# Auxiliary Model Configuration

When Hermes' main model is slow or expensive, auxiliary tasks (title generation, compression, vision, session search, approval, etc.) should run on a separate fast/cheap model to eliminate timeouts and reduce cost.

## Required Context Windows

| Task | Minimum Context | Notes |
|------|-----------------|-------|
| compression | 64,000 tokens | Hermes enforces this at runtime |
| vision | 8,000 tokens | Image token count dominates |
| title_generation | 4,000 tokens | Usually just last 2-3 exchanges |
| session_search | 8,000 tokens | Summaries of past sessions |
| web_extract | 8,000 tokens | Page content chunk |
| approval | 4,000 tokens | Single command + context |
| skills_hub / mcp / curator | 8,000 tokens | Metadata queries |

## DISCOVER FIRST — MANDATORY BEFORE ANY CONFIG CHANGE

**Never assume model names work on the user's endpoint.** Before touching config, query what is actually available:

```bash
curl -s https://ENDPOINT/v1/models | python3 -c "import sys,json; [print(m['id']) for m in json.load(sys.stdin).get('data',[])]"
```

Pick from the results. If the list is empty (404/error), no models are available — fix the endpoint first.

## Model Selection — Choose from what EXISTS on the endpoint

| Role | Ideal choice | Fallback (if ideal missing) | Min context |
|------|-------------|----------------------------|-------------|
| All text auxiliaries | `qwen2.5:1.5b` (~1 GB, 32k) | `ministral-3:3b` (~3 GB, 32k) | 4-8k |
| Vision | `gemma3:4b` (~3 GB, 8k) | `qwen3-vl:235b-instruct` (large) or any model with `vl`/`gemma`/`llava` in ID | 8k |
| Compression | main model (e.g. kimi-k2.6, deepseek-v4-pro) | Any model ≥64k context on the endpoint | **64k enforced** |

**If no small model exists on the endpoint**, fall back to the main model for all auxiliary tasks — it'll work but be slower.
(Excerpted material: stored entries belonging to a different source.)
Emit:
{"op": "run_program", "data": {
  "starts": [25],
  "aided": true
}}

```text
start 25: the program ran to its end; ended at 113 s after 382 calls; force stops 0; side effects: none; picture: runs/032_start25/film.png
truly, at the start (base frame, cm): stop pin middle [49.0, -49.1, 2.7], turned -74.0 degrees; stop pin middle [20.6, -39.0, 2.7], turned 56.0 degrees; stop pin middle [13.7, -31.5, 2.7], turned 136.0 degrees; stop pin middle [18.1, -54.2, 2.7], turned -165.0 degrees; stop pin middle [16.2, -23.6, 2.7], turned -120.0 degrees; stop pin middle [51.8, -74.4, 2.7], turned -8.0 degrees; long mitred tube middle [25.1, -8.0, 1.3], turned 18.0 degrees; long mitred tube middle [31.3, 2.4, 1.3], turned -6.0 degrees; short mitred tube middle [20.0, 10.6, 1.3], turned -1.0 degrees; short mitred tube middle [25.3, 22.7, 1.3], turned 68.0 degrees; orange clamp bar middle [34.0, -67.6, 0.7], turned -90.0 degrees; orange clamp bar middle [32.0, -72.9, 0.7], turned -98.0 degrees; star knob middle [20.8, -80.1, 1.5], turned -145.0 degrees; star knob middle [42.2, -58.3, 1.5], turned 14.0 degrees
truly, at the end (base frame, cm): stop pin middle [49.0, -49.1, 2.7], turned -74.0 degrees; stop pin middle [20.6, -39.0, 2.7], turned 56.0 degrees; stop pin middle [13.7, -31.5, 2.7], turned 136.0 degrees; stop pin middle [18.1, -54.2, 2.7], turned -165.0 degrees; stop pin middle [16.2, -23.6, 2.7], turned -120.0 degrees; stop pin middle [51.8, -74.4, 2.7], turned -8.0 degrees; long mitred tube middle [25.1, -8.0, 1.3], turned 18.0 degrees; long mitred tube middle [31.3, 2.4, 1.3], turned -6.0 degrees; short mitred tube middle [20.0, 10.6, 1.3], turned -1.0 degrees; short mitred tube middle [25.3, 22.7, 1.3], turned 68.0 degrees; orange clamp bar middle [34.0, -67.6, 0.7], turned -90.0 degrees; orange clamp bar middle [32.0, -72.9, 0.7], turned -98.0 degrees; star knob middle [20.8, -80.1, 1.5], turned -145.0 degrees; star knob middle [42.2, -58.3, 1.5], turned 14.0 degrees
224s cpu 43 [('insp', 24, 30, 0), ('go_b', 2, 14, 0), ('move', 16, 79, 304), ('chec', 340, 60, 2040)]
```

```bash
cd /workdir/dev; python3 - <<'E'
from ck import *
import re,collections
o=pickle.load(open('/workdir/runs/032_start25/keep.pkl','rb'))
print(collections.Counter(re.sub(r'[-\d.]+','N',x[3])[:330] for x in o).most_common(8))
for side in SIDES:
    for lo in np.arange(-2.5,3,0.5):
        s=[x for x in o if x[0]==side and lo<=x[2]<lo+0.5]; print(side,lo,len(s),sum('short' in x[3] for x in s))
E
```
### Pitfall: Vision model 404

`llava-phi3` is NOT available on all Ollama endpoints. If you set it and get:

> `404 — model "llava-phi3" not found`

Use the discovery API to list what is actually hosted, then pick the smallest vision-capable model:

```bash
curl -s https://YOUR_OLLAMA_HOST/v1/models | python3 -c "import sys,json; [print(m['id']) for m in json.load(sys.stdin).get('data',[])]"
```

Look for `gemma3`, `llava`, or `qwen3-vl` in the IDs. `gemma3:4b` is the safest default for Ollama-hosted vision because it is small and almost always present.

## Config Pattern

Set `auxiliary.<task>.provider` to `custom` (or your provider name), `model` explicitly, and reuse the same `base_url`/`api_key` as the main model. **Do not leave `provider: auto`** — that causes timeouts when no suitable backend is found.

Example YAML snippet:

```yaml
auxiliary:
  title_generation:
    provider: custom
    model: qwen2.5:1.5b
    base_url: https://ollama.com/v1
    api_key: <key>
    timeout: 60
  compression:
    provider: custom
    model: kimi-k2.6      # must be ≥64k context
    base_url: https://ollama.com/v1
    api_key: <key>
    timeout: 120
    context_length: 131072
  vision:
    provider: custom
    model: gemma3:4b
    base_url: https://ollama.com/v1
    api_key: <key>
    timeout: 180
```

## Runtime Warning

Hermes validates the compression model at startup. If its `context_length` is < 64,000, it logs:

> "Auxiliary compression model <name> has a context window of <N>, which is below the minimum 64,000 required by Hermes Agent."

Fix: either raise `context_length` in config (if the model actually supports it) or switch the compression task to a model that does.

## Discovery: List Available Models on an Ollama Endpoint

```bash
curl -s https://YOUR_OLLAMA_HOST/v1/models | python3 -c "import sys,json; [print(m['id']) for m in json.load(sys.stdin).get('data',[])]"
```

Filter for vision-capable models by looking for `vl`, `llava`, or `gemma3` in the model ID.